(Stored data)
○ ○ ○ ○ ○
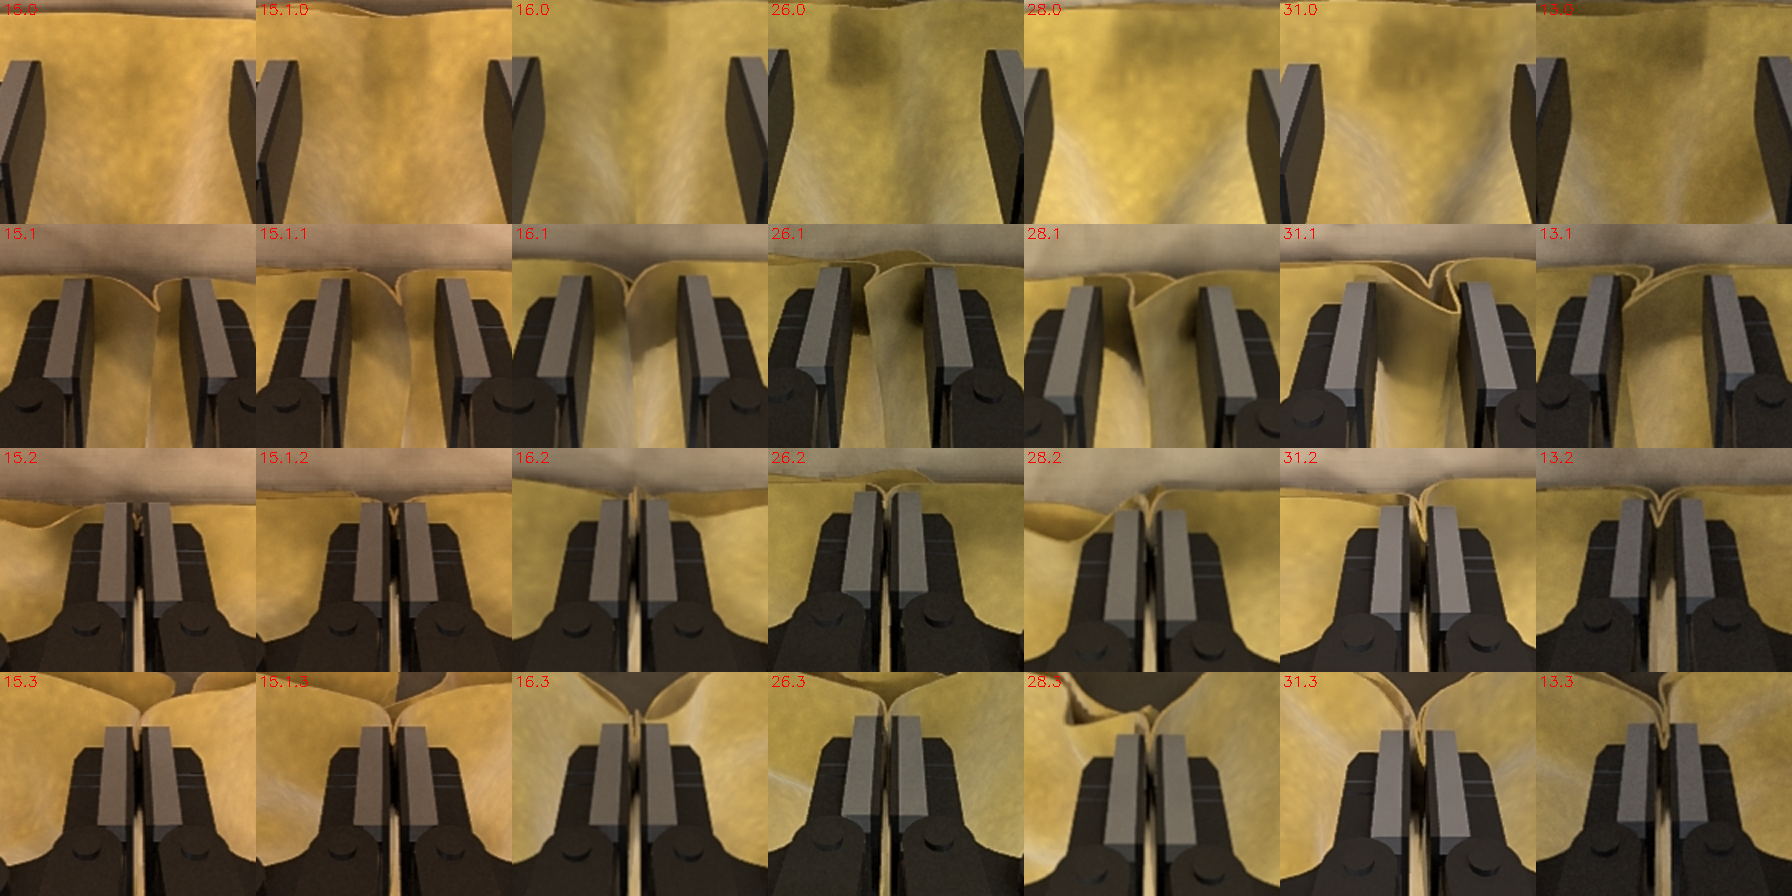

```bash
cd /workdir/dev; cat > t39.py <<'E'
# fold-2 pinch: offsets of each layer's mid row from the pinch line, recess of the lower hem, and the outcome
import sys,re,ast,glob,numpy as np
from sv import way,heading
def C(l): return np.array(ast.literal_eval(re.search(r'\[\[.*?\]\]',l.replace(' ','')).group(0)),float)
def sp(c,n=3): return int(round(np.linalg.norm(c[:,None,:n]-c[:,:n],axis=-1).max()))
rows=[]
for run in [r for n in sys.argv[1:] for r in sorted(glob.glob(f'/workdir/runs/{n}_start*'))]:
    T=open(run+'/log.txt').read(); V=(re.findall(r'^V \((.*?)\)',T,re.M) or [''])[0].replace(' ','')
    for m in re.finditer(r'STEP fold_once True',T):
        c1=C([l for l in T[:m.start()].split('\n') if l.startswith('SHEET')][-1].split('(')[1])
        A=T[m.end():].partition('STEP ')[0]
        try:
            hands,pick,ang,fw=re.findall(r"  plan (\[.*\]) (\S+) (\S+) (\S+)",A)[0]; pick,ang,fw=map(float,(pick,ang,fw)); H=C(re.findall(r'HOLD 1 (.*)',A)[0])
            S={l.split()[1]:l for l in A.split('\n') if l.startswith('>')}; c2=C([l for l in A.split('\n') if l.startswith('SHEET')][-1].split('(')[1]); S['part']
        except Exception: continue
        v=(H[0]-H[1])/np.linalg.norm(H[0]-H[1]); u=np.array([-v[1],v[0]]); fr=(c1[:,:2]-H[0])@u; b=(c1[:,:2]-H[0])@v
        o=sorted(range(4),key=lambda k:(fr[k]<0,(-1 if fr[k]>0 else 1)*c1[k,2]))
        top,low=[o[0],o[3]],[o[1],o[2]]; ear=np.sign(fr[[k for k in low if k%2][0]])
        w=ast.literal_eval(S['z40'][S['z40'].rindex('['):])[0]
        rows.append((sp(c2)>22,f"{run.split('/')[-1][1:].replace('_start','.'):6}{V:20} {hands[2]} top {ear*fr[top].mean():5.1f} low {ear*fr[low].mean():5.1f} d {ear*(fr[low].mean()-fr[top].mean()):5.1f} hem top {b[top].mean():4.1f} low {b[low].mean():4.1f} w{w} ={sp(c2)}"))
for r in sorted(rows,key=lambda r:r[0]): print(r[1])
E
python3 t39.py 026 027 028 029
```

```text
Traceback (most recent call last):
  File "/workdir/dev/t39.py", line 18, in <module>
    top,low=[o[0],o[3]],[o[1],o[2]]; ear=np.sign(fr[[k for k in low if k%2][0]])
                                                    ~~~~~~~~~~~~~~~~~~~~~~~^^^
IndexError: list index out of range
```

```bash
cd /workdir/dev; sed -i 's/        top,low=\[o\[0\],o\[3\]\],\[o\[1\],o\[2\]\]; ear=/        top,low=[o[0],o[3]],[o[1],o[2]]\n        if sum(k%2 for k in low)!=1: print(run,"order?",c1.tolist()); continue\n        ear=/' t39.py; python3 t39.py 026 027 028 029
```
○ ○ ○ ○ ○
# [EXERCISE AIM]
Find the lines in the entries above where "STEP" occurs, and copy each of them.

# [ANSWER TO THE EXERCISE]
    for m in re.finditer(r'STEP fold_once True',T):
        A=T[m.end():].partition('STEP ')[0]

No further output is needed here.